Associate Medical Director
Zentalis Pharmaceuticals · San Diego Metropolitan Area · 1 mo ago
HybridManagementFull-time
Essential Duties and Responsibilities
- Perform medical review and assessment of individual case safety reports (ICSRs) from clinical trials, post-marketing sources, and literature, including causality assessment and expectedness determination.
- Ensure accuracy, completeness, and medical consistency of adverse event data in compliance with global regulatory requirements and company SOPs.
- Conduct quality control (QC) review of safety cases and support reconciliation activities (e.g., clinical database vs safety database, vendor data reconciliation).
- Support literature screening and review, including identification and assessment of safety-related findings.

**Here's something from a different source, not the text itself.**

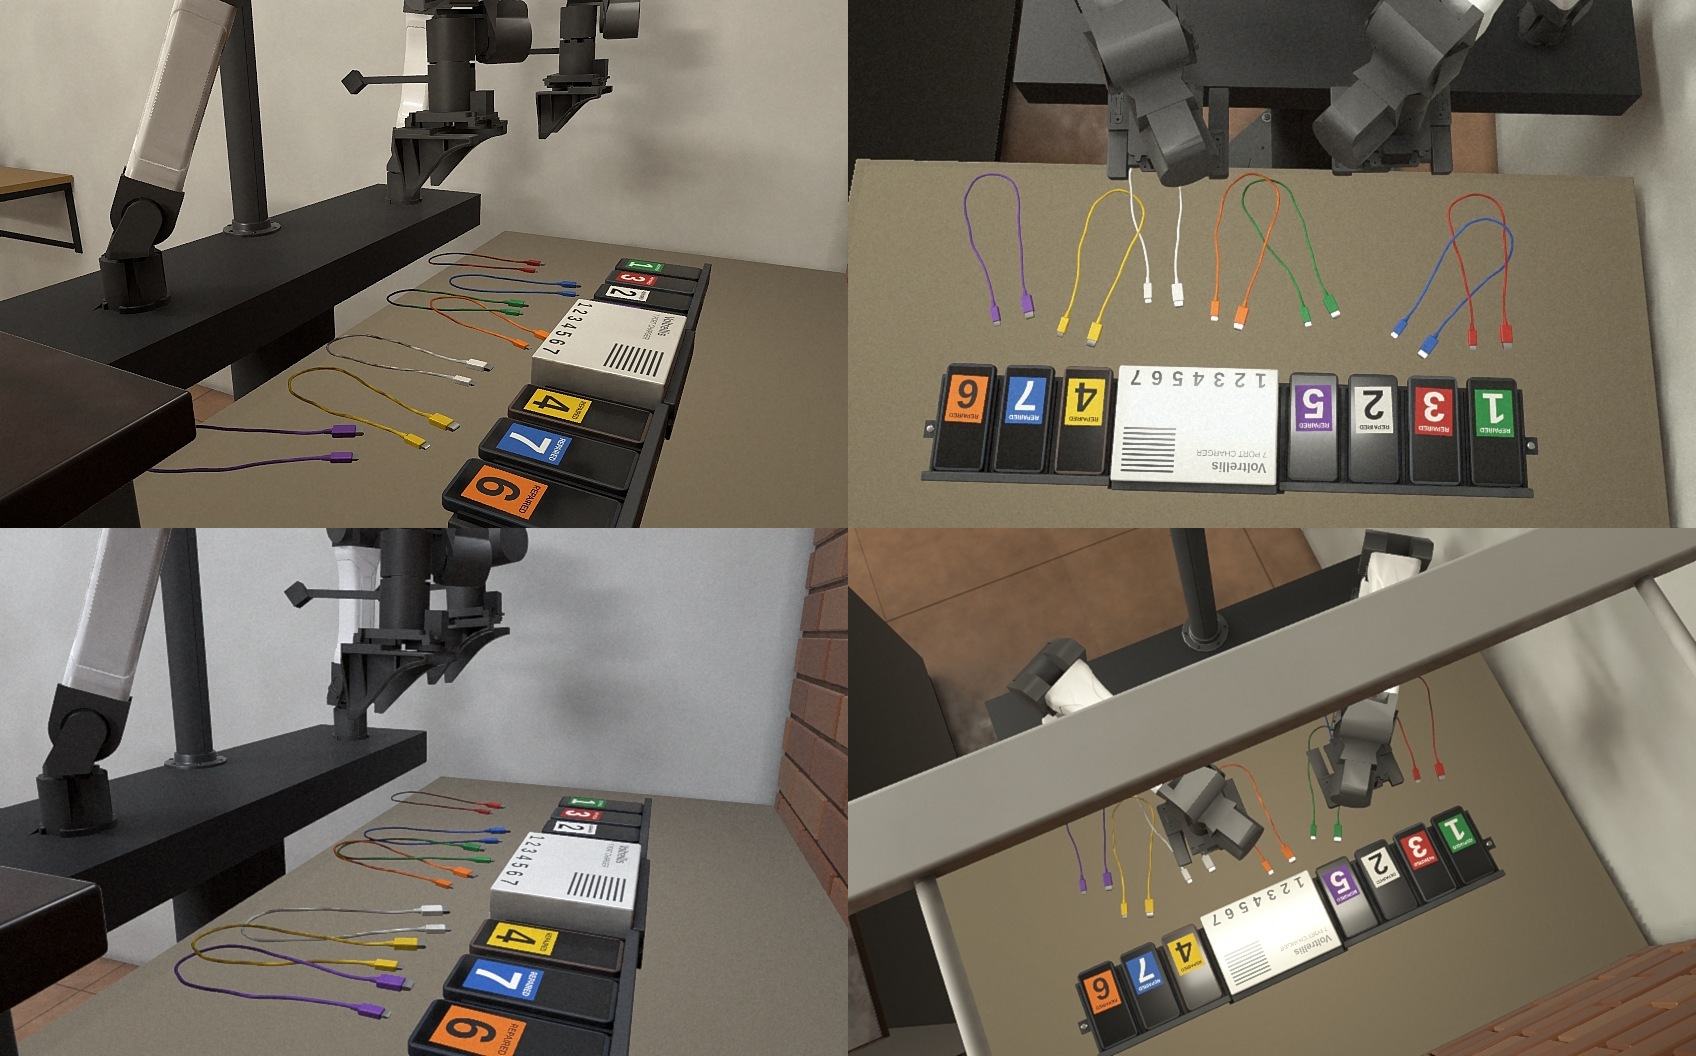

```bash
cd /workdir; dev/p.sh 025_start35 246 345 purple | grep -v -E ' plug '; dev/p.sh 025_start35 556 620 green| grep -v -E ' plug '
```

- Assist in signal detection activities by reviewing safety data and escalating potential safety signals to senior medical staff.
- Provide medical input into case queries and support follow-up for incomplete or unclear safety information.
- Collaborate with pharmacovigilance operations, data management, and external vendors to ensure timely and accurate case processing.
- Collaborate cross-functionally with Clinical Development, Regulatory Affairs, Medical Affairs, and external partners to ensure alignment on safety strategies.
- Support oversight of vendors performing case processing and ensure adherence to quality and compliance standards.
- Assist in preparing and reviewing aggregate safety reports (e.g., DSUR, PSUR) by contributing case-level insights and data quality checks.
- Aid in responding to regulatory authority queries related to safety cases and data accuracy.
- Ensure compliance with internal SOPs, global pharmacovigilance regulations, and inspection readiness activities.
- Participate in audits and inspections by providing support related to case review and data quality.
- Maintain up-to-date knowledge of pharmacovigilance regulations, safety databases, and medical review processes.
Education/Knowledge/Skills/Abilities Required
- MD with 5 or more years of experience in Drug Safety and Pharmacovigilance.
- Basic understanding of global pharmacovigilance regulations (FDA, EMA, ICH guidelines).
- Experience in medical review and assessment of ICSRs, including causality and expectedness evaluation.
- Familiarity with safety databases (e.g., Argus or similar systems).
- Strong attention to detail and ability to ensure data accuracy and consistency.
- Good scientific and clinical judgment with the ability to interpret medical data.
- Effective communication and collaboration skills across cross-functional teams.
- Ability to manage multiple tasks and meet timelines in a fast-paced environment.